During its mission, she explained, Perseverance is using a drill to excavate roughly 40 Martian geologic samples, storing them in sealed tubes. NASA is working with the European Space Agency (ESA) on separate missions that will travel to Mars to pick up 30 of those tubes and bring them back to Earth.

Mayhew is one of 15 scientists on the mission’s Return Sample Science team. She and her colleagues work with other team members and Perseverance’s operators to decide which rocks the rover should collect. To date, the team has filled 13 of its sample tubes, 12 with rocks and one with a sample of atmosphere, with plans to collect more rock samples soon.

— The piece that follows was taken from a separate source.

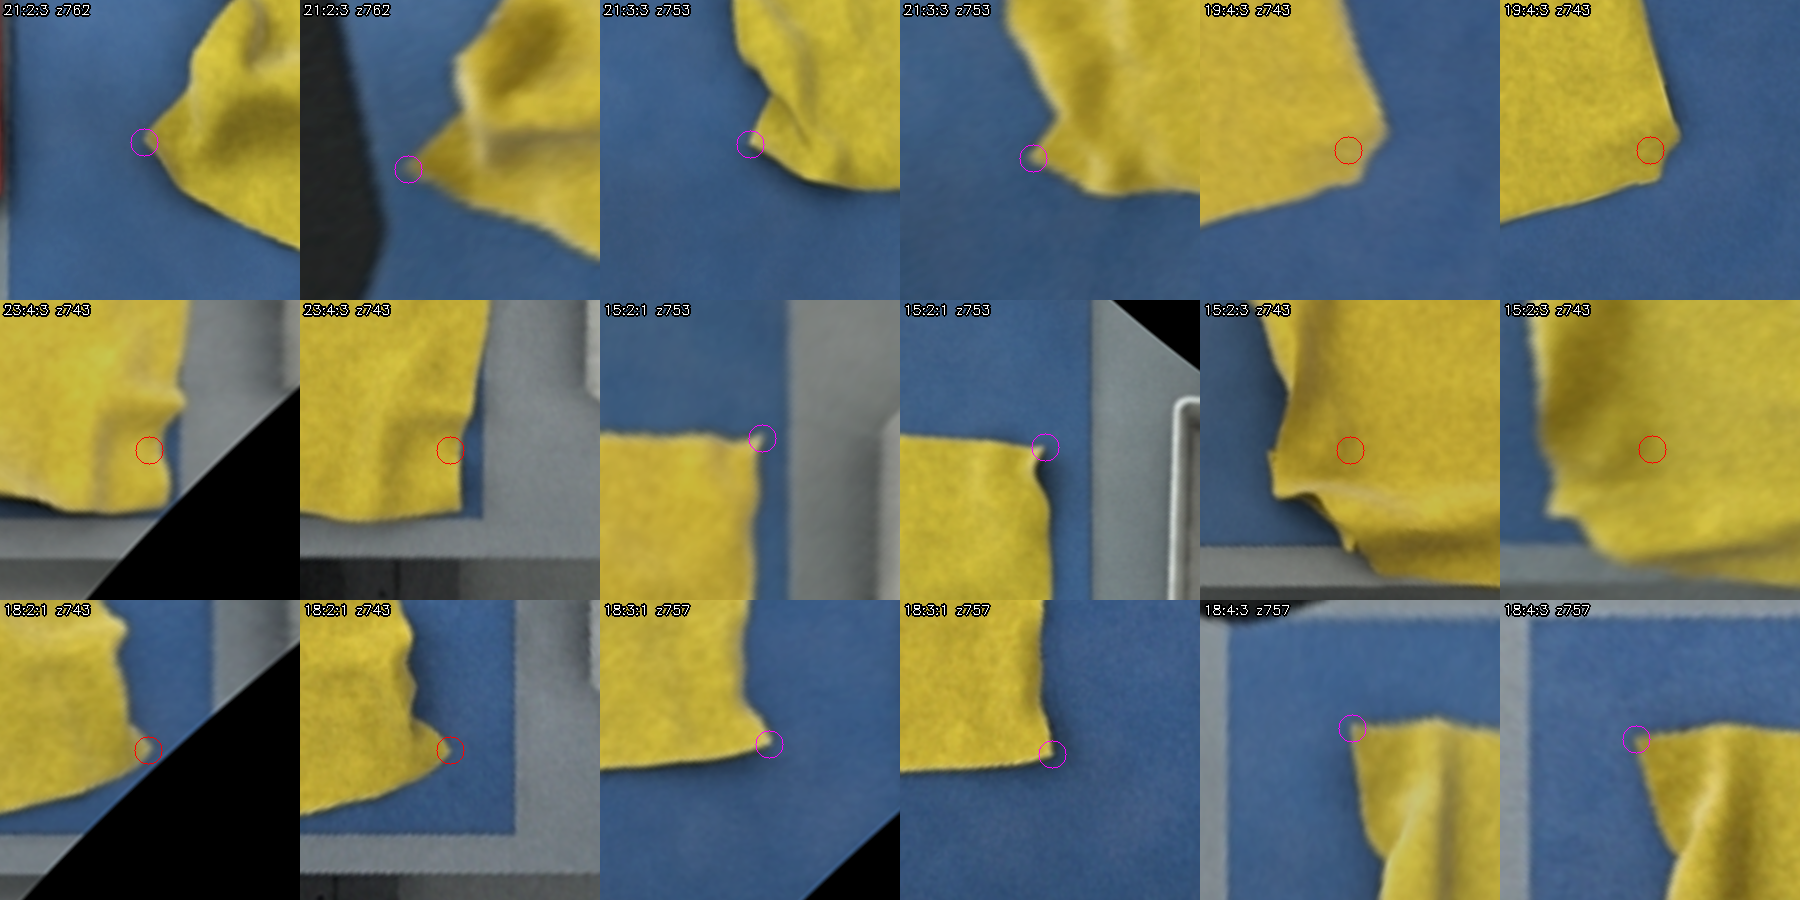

The team has also sealed two “witness” tubes to collect dust and particles in the atmosphere, allowing researchers to measure contamination that might be present during the sampling process.

Mayhew said that transitioning from an Earth-based geologist to a scientist working on an alien world has been tough but rewarding.

“It has felt like a big learning curve. I don’t have the background that a lot of people on the team have, especially those who have been working on rover missions since Opportunity and Spirit went up in the early 2000s,” Mayhew said. “I’m constantly trying to keep my ears open and learn from them.”

In March 2022, Perseverance left the crater floor for what may be the most exciting terrain of the mission—the delta. Here, the team will collect rocks that were deposited onto the crater floor when water once flowed on Mars. 

Perseverance, and Mayhew, are showing no signs of stopping: “It’s a hectic schedule, and we have to keep moving.”